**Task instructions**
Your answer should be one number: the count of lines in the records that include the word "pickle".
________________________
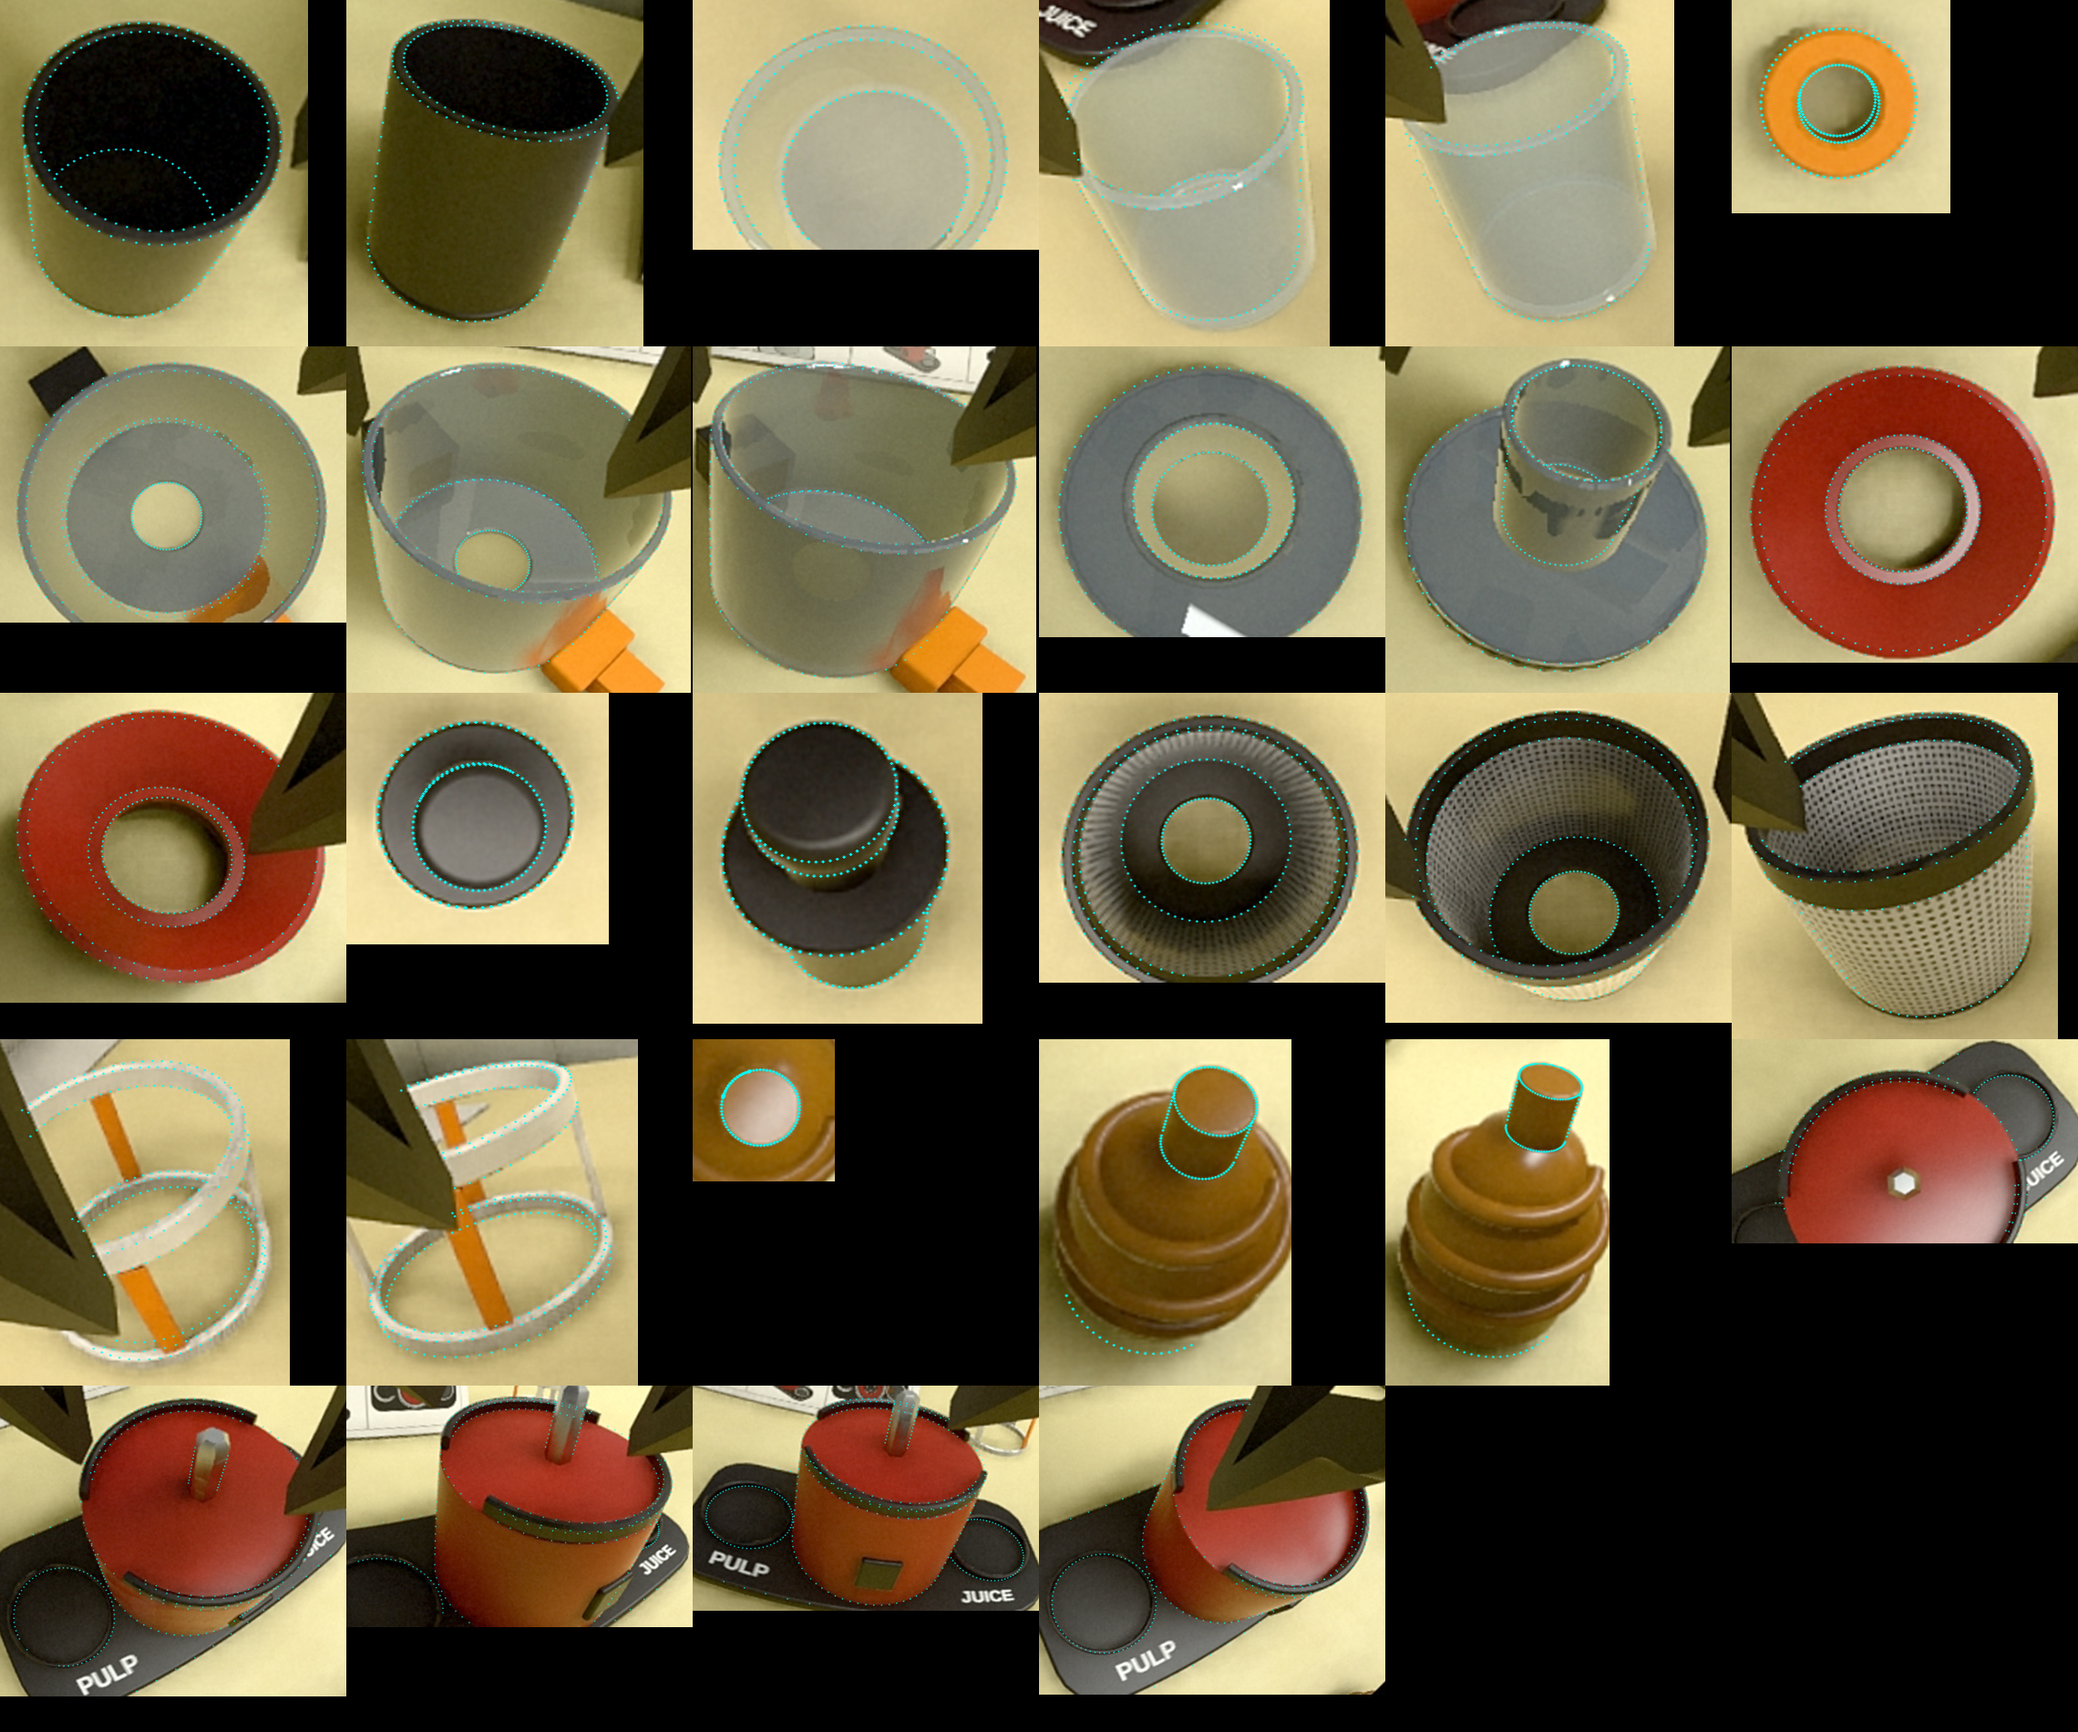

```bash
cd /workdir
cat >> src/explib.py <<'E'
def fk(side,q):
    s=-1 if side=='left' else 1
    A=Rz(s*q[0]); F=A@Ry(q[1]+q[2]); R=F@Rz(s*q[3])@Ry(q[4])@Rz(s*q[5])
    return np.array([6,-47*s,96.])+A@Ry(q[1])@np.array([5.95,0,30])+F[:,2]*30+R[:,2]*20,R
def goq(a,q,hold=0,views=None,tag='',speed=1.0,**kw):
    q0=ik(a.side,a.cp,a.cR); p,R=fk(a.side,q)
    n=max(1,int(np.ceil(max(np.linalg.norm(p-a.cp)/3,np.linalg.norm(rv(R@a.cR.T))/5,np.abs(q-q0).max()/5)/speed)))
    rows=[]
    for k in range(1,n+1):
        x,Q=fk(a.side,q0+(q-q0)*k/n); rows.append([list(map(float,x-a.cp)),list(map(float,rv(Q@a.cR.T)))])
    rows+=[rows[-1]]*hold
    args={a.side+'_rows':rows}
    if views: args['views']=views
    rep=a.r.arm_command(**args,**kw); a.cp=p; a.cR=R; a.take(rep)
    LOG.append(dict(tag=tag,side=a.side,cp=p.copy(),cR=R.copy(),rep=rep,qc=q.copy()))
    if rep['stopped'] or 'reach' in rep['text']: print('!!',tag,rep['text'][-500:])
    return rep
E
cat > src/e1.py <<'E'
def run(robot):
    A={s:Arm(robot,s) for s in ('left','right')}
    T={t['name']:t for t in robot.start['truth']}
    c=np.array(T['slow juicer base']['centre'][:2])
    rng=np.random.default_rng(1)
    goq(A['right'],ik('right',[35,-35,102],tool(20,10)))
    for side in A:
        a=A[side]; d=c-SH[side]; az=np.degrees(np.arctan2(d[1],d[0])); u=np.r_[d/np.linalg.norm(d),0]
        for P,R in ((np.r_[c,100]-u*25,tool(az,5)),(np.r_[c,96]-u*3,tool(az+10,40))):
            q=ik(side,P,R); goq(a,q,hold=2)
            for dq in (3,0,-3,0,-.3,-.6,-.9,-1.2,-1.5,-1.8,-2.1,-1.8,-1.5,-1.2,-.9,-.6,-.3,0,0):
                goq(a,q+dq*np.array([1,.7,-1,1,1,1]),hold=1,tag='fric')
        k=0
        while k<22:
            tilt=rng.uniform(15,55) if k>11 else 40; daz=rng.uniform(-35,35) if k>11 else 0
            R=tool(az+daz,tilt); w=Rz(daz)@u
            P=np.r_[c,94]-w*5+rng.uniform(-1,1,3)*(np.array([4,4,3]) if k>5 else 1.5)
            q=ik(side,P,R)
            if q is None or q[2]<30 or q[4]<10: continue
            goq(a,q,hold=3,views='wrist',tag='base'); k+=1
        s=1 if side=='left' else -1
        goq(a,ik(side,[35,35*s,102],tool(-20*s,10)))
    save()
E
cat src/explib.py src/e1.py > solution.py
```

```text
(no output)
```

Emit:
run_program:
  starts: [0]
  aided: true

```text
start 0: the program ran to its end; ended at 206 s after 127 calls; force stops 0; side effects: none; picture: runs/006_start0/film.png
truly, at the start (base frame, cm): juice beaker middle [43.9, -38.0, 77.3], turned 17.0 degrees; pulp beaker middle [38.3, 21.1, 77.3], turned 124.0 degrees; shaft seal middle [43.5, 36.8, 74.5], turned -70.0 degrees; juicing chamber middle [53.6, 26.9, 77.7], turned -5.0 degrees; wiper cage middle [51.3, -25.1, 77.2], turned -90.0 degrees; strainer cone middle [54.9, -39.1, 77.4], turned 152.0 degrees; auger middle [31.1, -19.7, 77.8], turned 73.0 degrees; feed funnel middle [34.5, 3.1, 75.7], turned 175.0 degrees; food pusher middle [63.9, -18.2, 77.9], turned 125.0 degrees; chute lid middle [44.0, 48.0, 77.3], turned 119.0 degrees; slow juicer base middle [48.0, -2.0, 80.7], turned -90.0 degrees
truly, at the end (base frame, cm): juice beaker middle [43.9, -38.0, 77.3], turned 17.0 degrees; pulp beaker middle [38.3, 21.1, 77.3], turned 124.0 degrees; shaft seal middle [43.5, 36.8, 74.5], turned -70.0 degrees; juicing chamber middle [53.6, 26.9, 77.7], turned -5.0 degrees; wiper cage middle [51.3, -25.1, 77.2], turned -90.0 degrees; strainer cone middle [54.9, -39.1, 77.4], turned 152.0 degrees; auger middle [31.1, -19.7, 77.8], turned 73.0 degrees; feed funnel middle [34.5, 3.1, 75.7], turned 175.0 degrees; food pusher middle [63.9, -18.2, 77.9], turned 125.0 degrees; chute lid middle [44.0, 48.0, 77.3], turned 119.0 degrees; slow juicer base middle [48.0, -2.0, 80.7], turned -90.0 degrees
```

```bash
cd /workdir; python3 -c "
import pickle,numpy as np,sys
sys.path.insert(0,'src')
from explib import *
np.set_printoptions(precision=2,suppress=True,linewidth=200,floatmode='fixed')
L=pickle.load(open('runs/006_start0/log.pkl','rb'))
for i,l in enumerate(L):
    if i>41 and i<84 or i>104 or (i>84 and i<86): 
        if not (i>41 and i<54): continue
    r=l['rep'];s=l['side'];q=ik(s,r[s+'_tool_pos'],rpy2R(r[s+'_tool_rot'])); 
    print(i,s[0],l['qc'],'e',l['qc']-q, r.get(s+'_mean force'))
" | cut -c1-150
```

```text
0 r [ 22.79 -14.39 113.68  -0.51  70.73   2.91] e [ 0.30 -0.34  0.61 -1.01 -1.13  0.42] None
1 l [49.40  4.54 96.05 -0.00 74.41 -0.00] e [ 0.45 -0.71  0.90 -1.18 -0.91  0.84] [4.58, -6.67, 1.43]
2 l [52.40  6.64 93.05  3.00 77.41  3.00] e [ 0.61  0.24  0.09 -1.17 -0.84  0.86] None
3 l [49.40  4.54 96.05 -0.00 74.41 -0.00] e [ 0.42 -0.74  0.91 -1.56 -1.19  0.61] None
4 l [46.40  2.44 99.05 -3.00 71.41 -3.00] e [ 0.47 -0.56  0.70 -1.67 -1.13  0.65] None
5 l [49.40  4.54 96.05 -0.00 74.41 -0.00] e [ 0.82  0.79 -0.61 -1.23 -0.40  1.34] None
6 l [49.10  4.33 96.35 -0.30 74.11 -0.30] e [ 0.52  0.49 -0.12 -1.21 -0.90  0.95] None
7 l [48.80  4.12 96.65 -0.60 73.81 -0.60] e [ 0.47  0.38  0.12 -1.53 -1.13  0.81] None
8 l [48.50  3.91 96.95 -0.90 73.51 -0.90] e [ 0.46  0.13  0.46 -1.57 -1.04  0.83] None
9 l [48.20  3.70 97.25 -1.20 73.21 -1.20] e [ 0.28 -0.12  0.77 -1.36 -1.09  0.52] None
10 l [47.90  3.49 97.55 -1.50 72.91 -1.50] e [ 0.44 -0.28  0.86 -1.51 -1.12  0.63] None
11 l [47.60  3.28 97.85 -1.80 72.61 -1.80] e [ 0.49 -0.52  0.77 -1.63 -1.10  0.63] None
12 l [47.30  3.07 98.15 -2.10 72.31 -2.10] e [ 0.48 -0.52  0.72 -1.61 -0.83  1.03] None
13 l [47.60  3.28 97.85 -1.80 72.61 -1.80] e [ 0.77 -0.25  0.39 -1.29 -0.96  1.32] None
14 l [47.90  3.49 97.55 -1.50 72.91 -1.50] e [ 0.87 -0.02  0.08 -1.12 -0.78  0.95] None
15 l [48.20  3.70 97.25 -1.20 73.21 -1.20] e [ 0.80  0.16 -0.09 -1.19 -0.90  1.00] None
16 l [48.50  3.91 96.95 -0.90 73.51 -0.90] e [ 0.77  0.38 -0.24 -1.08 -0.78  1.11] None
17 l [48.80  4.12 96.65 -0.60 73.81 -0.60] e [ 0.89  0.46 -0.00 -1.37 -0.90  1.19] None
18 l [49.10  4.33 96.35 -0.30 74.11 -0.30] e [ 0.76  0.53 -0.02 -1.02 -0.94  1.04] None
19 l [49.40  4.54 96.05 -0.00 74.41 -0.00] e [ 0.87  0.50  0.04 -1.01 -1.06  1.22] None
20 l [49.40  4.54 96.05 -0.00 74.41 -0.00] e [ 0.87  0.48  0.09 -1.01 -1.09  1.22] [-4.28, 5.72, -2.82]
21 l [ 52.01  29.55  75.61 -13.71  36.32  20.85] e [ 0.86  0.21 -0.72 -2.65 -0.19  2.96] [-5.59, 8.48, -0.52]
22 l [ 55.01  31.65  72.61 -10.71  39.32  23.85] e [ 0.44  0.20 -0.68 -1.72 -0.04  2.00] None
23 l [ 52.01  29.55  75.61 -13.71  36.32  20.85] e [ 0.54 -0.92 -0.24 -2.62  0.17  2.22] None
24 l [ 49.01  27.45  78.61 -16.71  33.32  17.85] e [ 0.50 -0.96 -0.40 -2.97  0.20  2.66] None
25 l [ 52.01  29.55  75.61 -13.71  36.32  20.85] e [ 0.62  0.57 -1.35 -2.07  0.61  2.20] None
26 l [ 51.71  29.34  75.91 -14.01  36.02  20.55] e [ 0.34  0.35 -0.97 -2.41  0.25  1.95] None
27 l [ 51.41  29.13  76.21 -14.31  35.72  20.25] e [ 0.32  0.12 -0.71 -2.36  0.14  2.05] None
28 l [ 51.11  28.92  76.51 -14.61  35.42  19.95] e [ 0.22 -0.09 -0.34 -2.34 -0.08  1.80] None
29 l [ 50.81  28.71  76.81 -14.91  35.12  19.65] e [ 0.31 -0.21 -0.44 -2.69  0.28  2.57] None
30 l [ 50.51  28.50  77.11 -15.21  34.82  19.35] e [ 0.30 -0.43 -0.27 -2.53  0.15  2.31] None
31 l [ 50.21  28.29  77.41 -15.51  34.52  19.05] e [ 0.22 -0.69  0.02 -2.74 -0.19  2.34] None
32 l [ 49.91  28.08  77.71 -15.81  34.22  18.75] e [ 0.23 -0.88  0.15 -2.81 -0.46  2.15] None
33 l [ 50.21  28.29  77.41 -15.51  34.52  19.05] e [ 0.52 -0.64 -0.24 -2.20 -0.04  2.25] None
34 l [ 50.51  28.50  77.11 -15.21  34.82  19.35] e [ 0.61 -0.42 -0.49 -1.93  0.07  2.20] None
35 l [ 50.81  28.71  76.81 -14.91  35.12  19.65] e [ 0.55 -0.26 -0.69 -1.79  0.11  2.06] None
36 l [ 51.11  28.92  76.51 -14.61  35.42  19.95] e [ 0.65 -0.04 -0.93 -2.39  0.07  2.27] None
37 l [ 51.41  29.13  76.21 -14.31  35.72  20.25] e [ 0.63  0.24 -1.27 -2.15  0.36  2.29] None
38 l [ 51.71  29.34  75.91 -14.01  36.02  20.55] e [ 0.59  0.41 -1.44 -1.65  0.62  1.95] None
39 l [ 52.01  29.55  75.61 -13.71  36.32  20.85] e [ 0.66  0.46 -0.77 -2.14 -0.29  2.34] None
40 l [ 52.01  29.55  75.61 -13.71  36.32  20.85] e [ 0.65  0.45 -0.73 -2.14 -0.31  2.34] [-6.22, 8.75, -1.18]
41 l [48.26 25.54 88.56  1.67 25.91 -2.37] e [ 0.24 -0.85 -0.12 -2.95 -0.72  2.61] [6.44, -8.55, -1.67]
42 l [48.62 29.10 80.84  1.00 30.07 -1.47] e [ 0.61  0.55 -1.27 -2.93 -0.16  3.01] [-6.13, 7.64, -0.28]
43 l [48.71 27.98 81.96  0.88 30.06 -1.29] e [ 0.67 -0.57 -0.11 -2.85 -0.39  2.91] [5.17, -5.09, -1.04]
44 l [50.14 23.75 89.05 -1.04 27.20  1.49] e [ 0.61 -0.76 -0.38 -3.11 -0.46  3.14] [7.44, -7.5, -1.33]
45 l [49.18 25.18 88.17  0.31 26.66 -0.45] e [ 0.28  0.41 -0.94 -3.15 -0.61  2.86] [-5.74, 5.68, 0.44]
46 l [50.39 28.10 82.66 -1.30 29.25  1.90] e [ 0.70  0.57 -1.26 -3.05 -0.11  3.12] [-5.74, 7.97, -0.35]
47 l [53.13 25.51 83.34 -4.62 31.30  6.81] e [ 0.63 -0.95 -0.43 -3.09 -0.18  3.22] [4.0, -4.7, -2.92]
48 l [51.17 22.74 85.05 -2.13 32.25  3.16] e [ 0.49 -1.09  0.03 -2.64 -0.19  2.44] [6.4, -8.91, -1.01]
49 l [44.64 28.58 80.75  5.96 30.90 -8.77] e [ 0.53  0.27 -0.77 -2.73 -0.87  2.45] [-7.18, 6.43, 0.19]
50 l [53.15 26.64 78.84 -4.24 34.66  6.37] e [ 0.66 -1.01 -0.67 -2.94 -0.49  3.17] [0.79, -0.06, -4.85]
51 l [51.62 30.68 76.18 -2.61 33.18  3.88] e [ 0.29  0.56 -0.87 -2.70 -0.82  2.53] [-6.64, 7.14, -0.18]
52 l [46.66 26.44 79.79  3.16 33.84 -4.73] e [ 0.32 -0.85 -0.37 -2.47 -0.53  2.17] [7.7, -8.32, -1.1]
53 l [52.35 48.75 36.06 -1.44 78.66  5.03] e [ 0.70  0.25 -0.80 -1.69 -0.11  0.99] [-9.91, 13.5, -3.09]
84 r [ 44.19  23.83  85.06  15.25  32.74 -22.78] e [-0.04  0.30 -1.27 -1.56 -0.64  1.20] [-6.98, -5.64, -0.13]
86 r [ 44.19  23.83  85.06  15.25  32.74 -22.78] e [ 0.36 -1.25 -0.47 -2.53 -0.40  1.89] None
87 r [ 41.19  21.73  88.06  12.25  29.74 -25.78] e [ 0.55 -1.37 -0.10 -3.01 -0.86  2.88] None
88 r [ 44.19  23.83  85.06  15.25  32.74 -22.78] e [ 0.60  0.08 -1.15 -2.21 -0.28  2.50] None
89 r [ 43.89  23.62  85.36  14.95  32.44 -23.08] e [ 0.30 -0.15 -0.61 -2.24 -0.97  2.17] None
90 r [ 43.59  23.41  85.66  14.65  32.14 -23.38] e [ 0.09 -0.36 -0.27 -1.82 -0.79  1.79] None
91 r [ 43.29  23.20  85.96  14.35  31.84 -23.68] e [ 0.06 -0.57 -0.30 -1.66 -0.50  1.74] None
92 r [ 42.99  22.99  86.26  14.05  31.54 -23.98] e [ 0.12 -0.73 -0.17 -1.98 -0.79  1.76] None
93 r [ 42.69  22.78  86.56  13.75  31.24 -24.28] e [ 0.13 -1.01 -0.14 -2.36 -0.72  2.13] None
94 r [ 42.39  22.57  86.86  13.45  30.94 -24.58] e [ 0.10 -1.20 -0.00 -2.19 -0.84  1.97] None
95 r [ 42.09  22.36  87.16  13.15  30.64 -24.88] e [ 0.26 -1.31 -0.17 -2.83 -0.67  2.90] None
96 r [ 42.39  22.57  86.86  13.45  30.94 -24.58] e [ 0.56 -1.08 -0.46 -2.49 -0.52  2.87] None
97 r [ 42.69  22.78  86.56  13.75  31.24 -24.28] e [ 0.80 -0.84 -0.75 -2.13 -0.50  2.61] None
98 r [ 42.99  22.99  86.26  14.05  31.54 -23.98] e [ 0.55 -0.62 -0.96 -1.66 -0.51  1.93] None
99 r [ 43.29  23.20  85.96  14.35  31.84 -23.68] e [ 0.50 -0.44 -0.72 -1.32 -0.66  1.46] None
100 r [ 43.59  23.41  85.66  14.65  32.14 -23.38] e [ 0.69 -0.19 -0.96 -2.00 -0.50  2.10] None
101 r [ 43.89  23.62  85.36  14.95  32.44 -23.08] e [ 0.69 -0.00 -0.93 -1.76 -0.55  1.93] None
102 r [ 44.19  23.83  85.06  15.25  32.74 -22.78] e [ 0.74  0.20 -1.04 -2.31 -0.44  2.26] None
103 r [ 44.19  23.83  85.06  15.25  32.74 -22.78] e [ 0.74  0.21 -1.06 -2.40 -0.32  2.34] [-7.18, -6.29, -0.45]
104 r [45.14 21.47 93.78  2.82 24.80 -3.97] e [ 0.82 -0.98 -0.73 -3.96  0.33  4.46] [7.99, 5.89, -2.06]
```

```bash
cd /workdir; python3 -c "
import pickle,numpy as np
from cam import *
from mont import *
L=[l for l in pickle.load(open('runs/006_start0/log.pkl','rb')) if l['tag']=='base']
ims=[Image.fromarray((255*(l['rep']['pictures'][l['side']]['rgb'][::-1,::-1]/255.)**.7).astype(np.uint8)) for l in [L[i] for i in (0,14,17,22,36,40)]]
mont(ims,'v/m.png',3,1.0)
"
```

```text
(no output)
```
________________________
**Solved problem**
4